NOTE 8 - CORPORATE INCOME TAXES

The Company uses the asset and liability method of accounting for income taxes
in accordance with Financial Accounting Standards Board Statement (SFAS) No.
109, "Accounting for Income Taxes". SFAS 109 requires recognition of deferred
tax assets and liabilities for the expected future tax consequences of events
that have been recognized in the financial statement or tax returns. Under this
method, deferred tax liabilities and assets are determined based on the
differences between the financial statement carrying amounts and tax bases of
assets and liabilities using enacted tax rates in effect in the years in which
the differences are expected to reverse. Differences between financial reporting
and tax bases arise most frequently from differences in timing of income and
expense reorganization. Deferred income tax expense is measured by the change in
the net deferred income tax asset or liability during the year.

The net income tax benefit differs from amounts expected by applying the U.S.
Federal income tax rate of 35% to loss before income taxes primarily from
nondeductible amortization on goodwill and certain other intangibles and
provision for state income taxes. In 1996, the Company has not recognized a tax
benefit or expense from the write-down of the Australis securities (see Note 5),
the provision for reduction in value of note receivable and accrued interest or
the subsequent elimination of this provision.

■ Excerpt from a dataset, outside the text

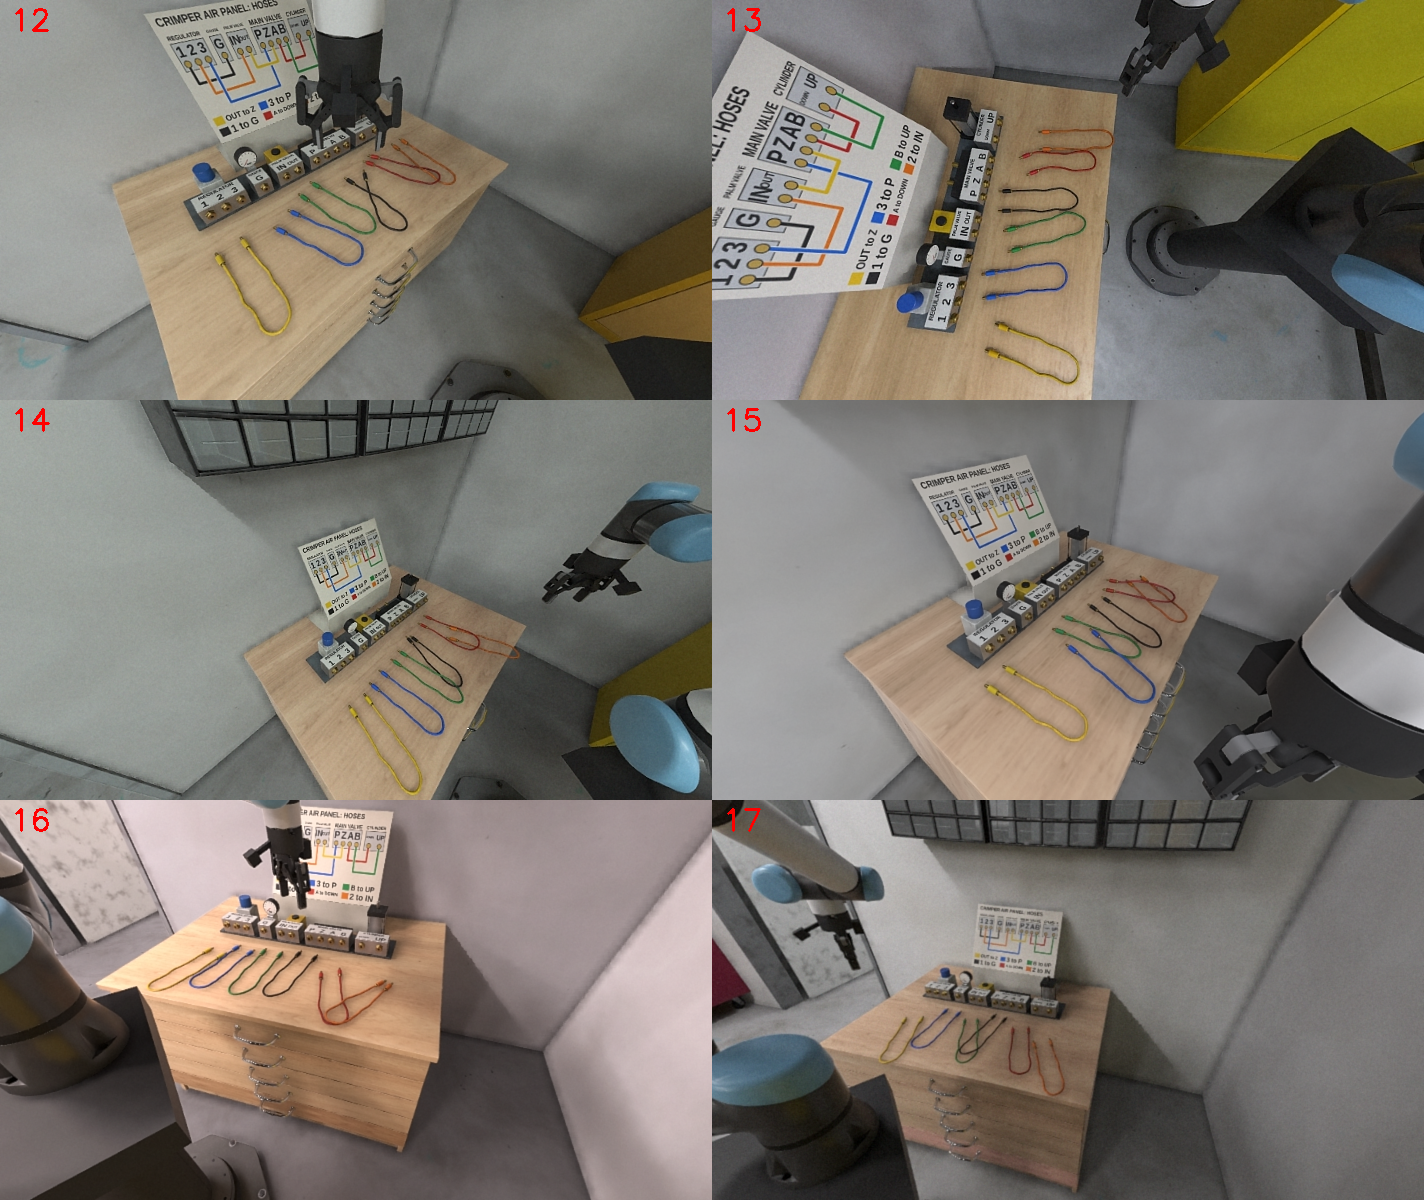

NOTE 9 - COMMITMENTS AND CONTINGENCIES

On April 1, 1993, the Federal Communications Commission ("FCC") adopted
regulations ("Rate Rule I") under The Cable Television Consumer Protection and
Competition Act of 1992 (the "1992 Cable Act") governing rates charged to
subscribers for basic and tier service and for equipment and installation
charges (the "Regulated Services"). The 1992 Cable Act placed the Company's
regulated services under the jurisdiction of local franchising authorities and
the FCC. The rate regulations do not apply to services offered on an individual
service basis, such as per-channel or pay-per-view services. The FCC's rate
regulations became effective on September 1, 1993. Under Rate Rule I, the
regulated services were evaluated against competitive "benchmark" rates
established by the FCC. Cable operators could justify basic and service tier
rates that were above the benchmarks by using reasonable cost-of-service
principles. During 1995, the FCC announced its revised benchmark rules ("Rate
Rule II") and its interim cost-of-service rule. Rate Rule II revised the
benchmark formulas established by the FCC in 1993 and is applied prospectively
from May 15, 1994. Rate Rule II requires cable operators to reduce existing
rates to the higher of (i) the rates calculated using the revised benchmarks or
(ii) a level 17 percent below such cable operators' rates as of June 30, 1992,
adjusted for inflation and certain increases in programming costs. Rates may be
increased periodically to reflect inflation and increases in certain external
costs. In addition, rates may be increased for tier service when new programming
channels are added. At the end of 1995, the FCC adopted final cost of service
rules ("COS Rule"). Cable operators which cannot or do not wish to comply with
Rate Rule II may choose to justify their existing rates under the "COS Rule".
This rule established a cost-of-service rate system which evaluates the rates
charged by cable operators based on their operating expenses and capital costs.

<PAGE>

                  LENFEST COMMUNICATIONS, INC. AND SUBSIDIARIES
        NOTES TO CONDENSED CONSOLIDATED FINANCIAL STATEMENTS, (continued)
                                   (Unaudited)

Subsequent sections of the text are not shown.